Pathophysiology of malaria

We re-established that obstruction of flow in the smallest blood vessels by sticky, infected red blood cells is a central reason for severe disease in falciparum malaria, using a variety of techniques. We showed in early autopsy studies in adults dying from severe malaria that in patients with cerebral malaria (coma) the number of brain vessels blocked by sticky parasitized red blood cells was higher than in patients that had severe malaria without coma. But also in living patients we directly showed for the first time the blockage of small blood vessels using a microscopic camera. We developed a model to estimate the total body parasite burden and the sequestered numbers of parasites in patients from measurements of a protein (PfHRP2) released in the patient’s blood plasma, by the sequestered parasites. Total body parasite burden is closely related to disease severity, and in contrast with the circulating peripheral blood parasitaemia, a strong predictor for mortality.  We have shown that in patients with severe falciparum malaria, both infected and uninfected red blood cells get rigid, especially when the patient is severely ill. Measures of endothelial activation also relate to disease severity, as well as measures of oxidative stress.
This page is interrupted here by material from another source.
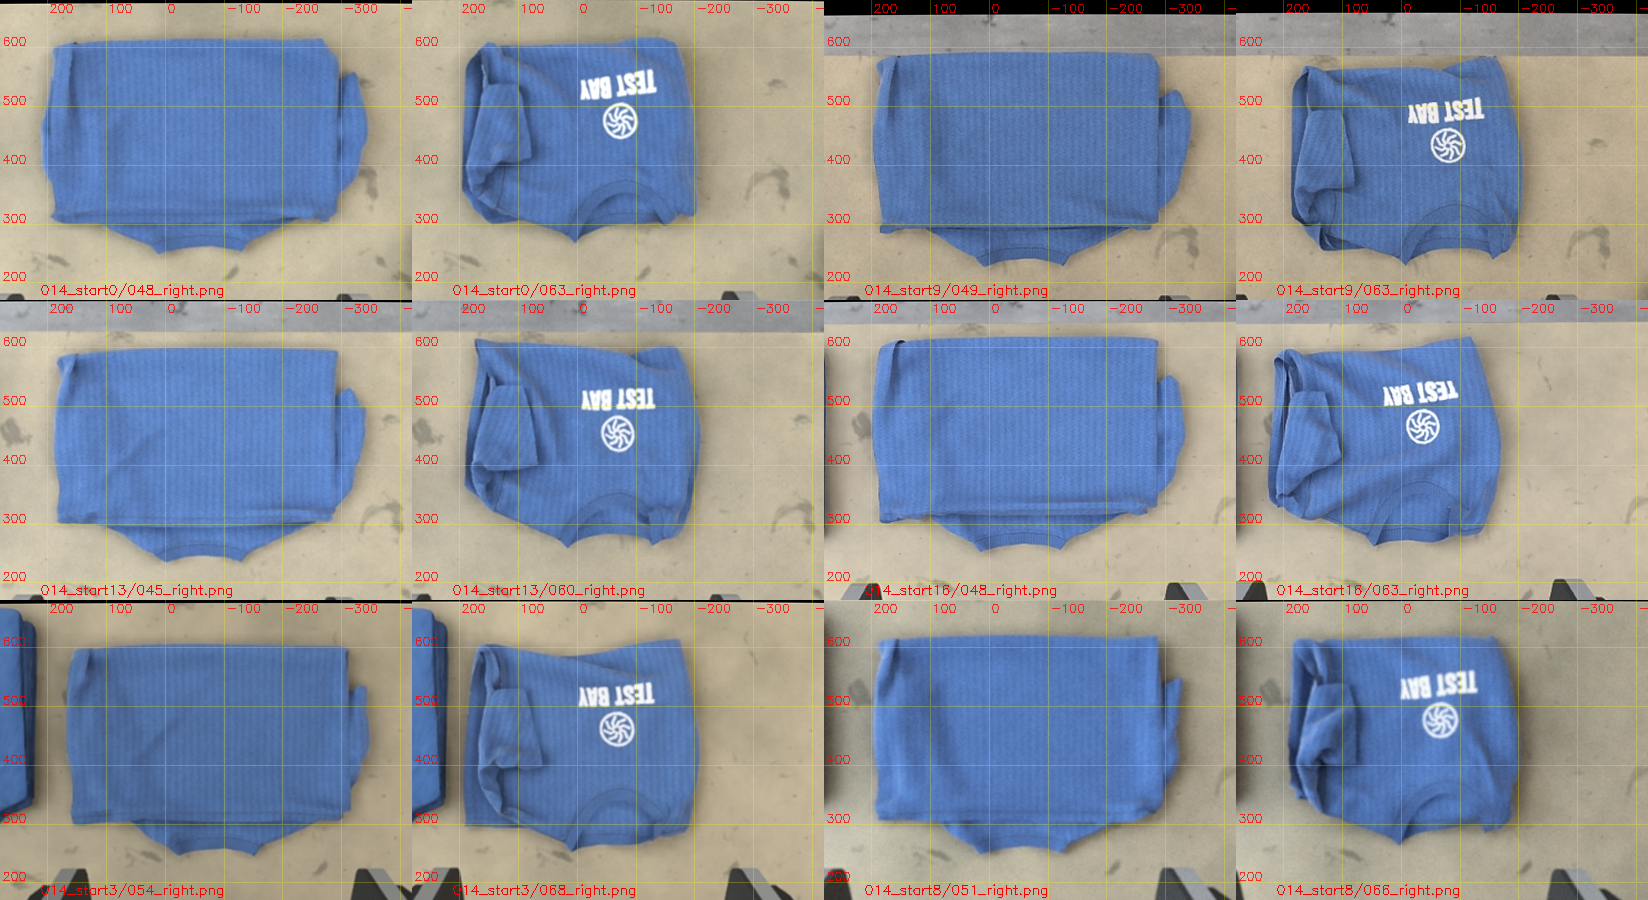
MORU  identified that malaria parasites that cause severe disease have a greater potential to multiply because they are less selective in the red blood cell populations that they can infect. Mitochondrial DNA studies in a worldwide collection of P. falciparum isolates (in which MORU collaborated) suggested an early origin (50,000 to 100,000 years ago) and recent expansion (10,000 years ago) of the parasite P. falciparum.

 

Vivax malaria

We have demonstrated that in Thailand P. vivax frequently coexists with cryptic P. falciparum infection, and studied the complex interaction between these two species. Genotyping methods for field epidemiology and treatment studies of P. vivax have been developed.

Clinical pharmacology

Since 2000 MORU has published studies on the interactions between drugs and the human body (pharmacokinetic and pharmacodynamic studies), with a wide variety of drugs used to treat tropical infectious diseases, these include lumefantrine, mefloquine, quinine, artesunate, artemether, and dihydroartemisinin in the treatment of falciparum malaria and atovaquone and proguanil in the treatment of malaria in pregnant women.